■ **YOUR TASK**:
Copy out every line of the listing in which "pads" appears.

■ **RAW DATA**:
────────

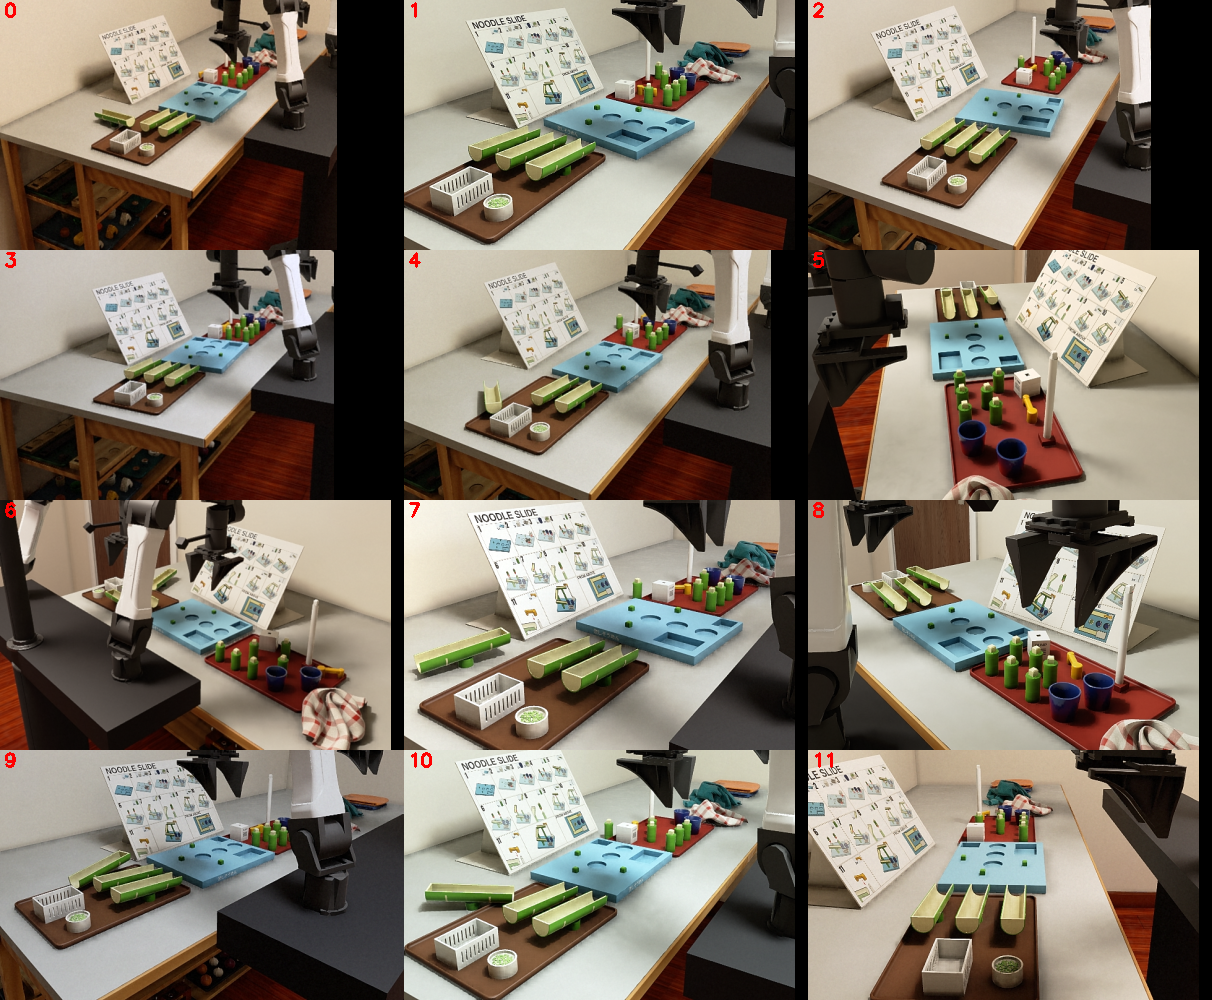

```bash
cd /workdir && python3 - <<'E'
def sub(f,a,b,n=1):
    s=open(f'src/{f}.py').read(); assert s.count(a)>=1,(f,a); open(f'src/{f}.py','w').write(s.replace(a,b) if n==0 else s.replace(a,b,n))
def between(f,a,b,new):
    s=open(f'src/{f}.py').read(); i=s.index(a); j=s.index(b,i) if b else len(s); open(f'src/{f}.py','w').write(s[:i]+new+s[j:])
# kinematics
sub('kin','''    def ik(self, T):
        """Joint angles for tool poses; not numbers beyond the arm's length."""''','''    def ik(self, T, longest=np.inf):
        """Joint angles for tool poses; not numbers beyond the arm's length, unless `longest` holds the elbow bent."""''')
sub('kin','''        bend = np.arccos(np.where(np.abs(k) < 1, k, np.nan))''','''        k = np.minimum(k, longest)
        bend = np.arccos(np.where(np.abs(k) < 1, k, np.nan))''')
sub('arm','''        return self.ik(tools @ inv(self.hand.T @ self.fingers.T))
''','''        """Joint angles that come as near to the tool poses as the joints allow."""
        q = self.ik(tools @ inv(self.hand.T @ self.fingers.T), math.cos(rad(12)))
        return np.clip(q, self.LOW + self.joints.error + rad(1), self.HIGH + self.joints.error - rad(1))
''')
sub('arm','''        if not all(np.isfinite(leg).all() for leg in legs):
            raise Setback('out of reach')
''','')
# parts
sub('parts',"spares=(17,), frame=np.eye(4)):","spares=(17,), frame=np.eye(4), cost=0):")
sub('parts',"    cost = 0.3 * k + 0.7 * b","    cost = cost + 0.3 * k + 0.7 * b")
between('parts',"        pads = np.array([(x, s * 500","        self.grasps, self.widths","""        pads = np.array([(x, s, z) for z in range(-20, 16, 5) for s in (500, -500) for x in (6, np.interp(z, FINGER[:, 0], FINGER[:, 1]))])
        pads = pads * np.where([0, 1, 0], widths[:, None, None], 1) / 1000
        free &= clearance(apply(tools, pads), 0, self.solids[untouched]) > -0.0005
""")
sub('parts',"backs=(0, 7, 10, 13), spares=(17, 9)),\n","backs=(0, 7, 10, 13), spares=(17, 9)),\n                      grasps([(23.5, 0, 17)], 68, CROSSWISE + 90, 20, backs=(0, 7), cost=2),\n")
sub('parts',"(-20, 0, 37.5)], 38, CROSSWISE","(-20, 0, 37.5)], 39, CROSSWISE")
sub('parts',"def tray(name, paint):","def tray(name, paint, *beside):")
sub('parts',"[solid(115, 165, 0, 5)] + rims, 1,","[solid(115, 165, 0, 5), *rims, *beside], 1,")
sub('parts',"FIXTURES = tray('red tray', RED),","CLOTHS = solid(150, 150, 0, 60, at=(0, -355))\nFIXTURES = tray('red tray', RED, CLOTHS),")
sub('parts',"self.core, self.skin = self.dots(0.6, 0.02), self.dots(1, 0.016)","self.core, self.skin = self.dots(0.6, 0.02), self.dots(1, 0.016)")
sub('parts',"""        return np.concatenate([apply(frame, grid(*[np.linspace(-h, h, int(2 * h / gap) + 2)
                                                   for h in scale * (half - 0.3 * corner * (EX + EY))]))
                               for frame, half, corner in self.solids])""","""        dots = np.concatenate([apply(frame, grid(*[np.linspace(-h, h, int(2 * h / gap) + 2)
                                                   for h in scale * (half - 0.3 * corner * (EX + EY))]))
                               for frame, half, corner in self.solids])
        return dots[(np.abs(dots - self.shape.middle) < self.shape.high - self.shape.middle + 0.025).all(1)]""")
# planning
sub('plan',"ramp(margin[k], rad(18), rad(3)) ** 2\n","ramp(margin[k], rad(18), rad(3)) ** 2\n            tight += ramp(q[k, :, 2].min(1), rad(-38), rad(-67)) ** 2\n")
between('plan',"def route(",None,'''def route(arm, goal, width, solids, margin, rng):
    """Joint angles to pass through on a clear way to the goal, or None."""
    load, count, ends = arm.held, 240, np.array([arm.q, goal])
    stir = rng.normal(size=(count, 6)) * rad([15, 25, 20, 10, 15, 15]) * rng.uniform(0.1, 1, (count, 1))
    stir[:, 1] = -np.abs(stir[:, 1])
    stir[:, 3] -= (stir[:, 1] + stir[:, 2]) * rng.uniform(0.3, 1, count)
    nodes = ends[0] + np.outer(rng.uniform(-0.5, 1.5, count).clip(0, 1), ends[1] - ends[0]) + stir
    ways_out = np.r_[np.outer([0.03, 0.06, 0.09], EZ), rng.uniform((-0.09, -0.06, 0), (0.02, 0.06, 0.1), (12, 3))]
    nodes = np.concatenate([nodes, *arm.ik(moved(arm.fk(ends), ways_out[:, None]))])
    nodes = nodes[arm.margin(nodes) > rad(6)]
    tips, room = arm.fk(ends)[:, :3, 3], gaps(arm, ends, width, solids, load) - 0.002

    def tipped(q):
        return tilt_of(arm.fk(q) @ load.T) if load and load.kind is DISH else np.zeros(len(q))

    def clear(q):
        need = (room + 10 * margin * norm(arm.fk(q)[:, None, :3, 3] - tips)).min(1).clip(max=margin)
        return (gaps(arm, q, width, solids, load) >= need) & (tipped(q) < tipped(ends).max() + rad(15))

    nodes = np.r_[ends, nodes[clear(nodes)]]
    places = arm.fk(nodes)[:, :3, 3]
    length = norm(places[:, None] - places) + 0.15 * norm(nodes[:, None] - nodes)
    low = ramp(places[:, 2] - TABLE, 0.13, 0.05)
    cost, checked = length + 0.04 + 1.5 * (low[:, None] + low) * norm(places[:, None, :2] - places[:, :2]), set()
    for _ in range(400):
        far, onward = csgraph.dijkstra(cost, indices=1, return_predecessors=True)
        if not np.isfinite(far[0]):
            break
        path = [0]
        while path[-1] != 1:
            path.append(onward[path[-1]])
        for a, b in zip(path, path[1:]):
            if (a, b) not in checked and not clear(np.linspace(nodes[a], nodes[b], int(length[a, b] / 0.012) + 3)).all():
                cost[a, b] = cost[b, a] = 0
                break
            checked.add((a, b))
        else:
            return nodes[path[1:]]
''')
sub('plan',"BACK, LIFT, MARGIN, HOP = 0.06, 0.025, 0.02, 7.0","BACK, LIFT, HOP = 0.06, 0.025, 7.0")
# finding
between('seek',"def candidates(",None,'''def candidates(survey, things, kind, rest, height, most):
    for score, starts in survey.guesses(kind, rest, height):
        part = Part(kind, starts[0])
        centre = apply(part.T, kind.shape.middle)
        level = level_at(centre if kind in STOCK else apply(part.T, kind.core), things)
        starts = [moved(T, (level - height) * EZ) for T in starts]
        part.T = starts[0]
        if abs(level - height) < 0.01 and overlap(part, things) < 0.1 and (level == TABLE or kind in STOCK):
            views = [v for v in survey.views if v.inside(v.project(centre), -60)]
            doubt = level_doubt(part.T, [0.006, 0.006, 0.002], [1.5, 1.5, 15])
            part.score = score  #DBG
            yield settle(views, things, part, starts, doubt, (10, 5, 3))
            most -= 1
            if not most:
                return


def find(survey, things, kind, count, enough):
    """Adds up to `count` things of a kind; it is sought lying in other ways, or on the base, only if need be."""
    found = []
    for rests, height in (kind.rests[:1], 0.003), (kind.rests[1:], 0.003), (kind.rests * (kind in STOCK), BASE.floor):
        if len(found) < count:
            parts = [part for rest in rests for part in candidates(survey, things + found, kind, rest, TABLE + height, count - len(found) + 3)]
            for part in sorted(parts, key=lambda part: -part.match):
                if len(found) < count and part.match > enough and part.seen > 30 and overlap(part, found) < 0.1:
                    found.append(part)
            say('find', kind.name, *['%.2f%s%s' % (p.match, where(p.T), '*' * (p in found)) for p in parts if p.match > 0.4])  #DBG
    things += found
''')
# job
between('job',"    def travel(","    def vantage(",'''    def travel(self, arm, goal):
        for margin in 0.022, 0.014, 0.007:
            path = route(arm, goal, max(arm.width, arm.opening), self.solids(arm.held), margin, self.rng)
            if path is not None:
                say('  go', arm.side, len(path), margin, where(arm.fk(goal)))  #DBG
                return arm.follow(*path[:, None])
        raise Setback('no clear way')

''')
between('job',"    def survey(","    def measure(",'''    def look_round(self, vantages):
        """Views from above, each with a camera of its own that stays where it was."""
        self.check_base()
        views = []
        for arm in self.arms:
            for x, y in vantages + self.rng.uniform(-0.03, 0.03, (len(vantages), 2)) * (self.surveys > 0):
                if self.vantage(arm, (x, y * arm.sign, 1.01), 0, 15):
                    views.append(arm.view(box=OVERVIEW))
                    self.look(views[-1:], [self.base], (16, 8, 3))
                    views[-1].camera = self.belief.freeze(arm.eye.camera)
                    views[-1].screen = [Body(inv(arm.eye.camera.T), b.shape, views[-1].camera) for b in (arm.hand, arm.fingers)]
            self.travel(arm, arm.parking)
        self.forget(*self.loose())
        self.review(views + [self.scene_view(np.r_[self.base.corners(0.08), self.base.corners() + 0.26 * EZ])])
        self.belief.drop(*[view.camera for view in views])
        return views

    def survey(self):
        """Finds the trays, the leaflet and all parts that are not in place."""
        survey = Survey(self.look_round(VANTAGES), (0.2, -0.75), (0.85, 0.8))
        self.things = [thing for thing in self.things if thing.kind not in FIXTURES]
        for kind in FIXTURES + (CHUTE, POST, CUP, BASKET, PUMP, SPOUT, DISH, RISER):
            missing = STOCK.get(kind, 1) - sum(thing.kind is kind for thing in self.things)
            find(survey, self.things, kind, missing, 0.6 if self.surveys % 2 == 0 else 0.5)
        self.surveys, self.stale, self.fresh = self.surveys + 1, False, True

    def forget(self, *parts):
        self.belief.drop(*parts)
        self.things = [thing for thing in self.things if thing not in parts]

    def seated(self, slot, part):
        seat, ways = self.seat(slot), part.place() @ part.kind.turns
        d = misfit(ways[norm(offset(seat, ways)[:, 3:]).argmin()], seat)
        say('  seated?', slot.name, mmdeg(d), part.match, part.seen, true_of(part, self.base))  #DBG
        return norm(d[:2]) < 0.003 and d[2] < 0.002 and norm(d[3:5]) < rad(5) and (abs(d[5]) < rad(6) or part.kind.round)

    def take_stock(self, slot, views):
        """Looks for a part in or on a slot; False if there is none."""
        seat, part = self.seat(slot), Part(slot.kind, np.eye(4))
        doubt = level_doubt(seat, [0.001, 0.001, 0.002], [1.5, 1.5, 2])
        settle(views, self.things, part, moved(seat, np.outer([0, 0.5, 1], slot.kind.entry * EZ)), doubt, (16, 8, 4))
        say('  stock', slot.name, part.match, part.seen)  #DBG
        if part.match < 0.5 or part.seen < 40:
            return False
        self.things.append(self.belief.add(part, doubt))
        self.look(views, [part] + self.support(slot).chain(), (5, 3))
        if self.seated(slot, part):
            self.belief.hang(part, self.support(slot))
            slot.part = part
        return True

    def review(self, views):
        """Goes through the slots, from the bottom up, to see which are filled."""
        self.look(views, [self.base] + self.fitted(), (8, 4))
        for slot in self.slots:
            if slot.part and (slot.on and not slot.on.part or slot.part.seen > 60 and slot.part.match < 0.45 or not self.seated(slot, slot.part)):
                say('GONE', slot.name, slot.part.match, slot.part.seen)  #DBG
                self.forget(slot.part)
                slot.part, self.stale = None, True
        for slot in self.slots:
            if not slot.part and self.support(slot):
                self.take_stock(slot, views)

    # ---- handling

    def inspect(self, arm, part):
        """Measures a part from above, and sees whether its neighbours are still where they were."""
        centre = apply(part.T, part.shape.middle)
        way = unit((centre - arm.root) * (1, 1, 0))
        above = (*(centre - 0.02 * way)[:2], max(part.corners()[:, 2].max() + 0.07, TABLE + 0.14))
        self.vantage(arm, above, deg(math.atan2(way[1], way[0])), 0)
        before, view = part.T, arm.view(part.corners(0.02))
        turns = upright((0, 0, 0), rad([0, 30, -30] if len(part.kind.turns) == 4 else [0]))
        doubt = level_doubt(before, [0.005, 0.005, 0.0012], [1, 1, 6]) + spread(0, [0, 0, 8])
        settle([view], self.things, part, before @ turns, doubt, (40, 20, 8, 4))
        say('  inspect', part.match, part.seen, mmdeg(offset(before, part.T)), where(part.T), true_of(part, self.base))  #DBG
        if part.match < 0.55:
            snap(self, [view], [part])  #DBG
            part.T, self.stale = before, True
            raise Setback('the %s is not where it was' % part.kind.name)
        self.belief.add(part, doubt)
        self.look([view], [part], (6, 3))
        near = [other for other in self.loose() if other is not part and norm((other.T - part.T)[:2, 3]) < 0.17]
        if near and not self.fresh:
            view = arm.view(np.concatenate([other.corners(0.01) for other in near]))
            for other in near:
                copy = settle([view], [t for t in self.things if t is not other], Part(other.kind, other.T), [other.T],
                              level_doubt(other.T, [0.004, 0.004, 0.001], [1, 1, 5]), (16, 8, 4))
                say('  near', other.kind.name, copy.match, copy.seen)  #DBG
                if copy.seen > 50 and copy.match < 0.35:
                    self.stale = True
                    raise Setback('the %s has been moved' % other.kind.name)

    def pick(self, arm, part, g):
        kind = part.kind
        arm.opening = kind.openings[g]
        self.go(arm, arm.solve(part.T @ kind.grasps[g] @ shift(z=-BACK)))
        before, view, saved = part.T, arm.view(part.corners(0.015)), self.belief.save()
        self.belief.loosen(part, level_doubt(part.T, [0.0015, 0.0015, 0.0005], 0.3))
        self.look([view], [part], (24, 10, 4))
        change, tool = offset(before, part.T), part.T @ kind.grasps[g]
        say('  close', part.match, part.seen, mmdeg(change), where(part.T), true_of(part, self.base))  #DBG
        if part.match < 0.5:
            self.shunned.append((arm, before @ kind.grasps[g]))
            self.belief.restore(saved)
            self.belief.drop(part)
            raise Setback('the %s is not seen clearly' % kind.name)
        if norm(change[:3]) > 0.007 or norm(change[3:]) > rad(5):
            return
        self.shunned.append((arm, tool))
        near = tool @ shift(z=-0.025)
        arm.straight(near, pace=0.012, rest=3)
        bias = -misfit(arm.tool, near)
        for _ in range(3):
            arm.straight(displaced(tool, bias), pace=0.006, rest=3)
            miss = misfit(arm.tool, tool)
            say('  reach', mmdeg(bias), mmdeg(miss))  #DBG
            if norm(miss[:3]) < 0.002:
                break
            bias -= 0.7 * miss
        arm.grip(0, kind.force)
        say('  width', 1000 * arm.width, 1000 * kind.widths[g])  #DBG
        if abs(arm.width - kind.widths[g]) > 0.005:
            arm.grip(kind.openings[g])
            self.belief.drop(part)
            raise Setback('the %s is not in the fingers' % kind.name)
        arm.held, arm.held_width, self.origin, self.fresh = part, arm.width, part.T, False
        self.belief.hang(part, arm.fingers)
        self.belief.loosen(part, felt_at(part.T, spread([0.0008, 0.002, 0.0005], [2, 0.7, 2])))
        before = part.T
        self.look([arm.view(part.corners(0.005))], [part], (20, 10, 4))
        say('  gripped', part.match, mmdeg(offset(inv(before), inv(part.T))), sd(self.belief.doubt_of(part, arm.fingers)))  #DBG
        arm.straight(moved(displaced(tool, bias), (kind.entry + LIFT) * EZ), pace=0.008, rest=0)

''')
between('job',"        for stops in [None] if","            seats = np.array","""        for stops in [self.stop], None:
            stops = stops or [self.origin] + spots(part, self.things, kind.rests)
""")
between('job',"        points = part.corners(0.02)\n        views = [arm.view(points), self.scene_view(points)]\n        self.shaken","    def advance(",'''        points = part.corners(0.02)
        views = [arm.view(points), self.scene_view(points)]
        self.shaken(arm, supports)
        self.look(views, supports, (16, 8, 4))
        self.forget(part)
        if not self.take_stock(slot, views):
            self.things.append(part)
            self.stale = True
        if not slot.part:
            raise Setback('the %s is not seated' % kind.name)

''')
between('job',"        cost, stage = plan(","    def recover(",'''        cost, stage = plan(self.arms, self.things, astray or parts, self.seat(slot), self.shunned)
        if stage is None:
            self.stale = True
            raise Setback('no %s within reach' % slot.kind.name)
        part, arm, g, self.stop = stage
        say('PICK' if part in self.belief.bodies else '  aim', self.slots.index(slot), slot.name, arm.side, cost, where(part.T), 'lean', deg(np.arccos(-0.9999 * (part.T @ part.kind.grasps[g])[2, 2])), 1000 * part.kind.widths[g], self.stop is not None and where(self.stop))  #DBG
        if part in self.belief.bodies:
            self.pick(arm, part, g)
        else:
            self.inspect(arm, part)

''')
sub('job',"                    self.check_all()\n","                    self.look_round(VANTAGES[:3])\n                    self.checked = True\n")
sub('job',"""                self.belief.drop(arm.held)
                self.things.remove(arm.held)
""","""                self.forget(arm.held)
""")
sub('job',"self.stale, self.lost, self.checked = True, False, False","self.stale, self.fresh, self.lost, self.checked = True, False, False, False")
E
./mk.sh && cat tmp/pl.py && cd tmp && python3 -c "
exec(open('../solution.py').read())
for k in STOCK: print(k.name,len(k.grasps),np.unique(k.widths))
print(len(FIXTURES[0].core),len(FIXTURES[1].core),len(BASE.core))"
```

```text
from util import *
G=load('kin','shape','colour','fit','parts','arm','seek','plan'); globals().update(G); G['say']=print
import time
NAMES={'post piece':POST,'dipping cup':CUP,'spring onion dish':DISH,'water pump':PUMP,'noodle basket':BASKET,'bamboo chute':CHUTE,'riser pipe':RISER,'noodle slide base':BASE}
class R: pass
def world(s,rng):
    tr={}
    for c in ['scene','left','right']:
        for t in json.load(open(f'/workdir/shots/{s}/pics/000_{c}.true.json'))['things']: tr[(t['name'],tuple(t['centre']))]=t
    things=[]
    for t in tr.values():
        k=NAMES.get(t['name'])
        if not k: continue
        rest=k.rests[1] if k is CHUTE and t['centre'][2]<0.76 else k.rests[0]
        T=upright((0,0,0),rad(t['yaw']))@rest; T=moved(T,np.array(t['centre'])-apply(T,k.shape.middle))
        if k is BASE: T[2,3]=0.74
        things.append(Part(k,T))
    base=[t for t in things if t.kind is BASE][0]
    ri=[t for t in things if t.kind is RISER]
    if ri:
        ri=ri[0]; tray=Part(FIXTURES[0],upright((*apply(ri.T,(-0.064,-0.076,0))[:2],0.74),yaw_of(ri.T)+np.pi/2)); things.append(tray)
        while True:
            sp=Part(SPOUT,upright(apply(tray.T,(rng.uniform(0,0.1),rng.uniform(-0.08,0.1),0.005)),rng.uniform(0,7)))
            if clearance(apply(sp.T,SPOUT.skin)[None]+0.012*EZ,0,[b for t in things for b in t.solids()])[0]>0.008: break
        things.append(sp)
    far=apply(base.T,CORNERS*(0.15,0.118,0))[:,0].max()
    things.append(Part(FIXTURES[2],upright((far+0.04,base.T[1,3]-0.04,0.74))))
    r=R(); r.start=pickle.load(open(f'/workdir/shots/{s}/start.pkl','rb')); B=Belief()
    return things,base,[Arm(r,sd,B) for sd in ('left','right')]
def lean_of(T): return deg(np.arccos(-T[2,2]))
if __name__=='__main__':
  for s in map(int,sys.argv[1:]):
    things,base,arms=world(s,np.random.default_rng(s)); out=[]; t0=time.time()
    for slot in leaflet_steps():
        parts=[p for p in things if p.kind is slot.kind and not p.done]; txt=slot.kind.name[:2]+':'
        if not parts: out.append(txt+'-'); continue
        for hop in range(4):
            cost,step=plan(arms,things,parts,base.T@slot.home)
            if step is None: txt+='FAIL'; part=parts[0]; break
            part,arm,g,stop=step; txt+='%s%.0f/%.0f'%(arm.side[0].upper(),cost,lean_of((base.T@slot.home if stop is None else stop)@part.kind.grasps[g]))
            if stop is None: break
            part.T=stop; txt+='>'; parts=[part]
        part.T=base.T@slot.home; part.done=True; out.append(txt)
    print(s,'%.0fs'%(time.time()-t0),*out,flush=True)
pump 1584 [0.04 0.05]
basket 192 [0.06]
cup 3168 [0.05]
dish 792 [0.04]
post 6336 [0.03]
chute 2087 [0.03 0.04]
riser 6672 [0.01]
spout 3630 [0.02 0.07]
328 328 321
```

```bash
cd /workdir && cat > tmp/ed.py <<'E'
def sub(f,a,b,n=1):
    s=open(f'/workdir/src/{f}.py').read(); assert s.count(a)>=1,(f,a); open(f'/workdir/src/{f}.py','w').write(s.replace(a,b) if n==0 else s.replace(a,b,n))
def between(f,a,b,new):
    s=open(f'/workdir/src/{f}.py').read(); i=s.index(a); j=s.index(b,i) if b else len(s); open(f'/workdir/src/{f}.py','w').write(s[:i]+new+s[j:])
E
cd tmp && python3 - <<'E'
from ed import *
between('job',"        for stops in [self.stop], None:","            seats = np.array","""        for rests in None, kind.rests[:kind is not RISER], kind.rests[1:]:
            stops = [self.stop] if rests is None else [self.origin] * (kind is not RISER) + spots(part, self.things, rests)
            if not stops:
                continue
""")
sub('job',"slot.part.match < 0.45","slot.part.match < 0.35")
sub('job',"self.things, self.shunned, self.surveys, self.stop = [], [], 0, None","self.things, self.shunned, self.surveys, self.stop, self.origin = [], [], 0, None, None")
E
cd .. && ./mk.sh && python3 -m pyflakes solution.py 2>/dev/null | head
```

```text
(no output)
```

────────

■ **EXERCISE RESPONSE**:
between('parts',"        pads = np.array([(x, s * 500","        self.grasps, self.widths","""        pads = np.array([(x, s, z) for z in range(-20, 16, 5) for s in (500, -500) for x in (6, np.interp(z, FINGER[:, 0], FINGER[:, 1]))])
        pads = pads * np.where([0, 1, 0], widths[:, None, None], 1) / 1000
        free &= clearance(apply(tools, pads), 0, self.solids[untouched]) > -0.0005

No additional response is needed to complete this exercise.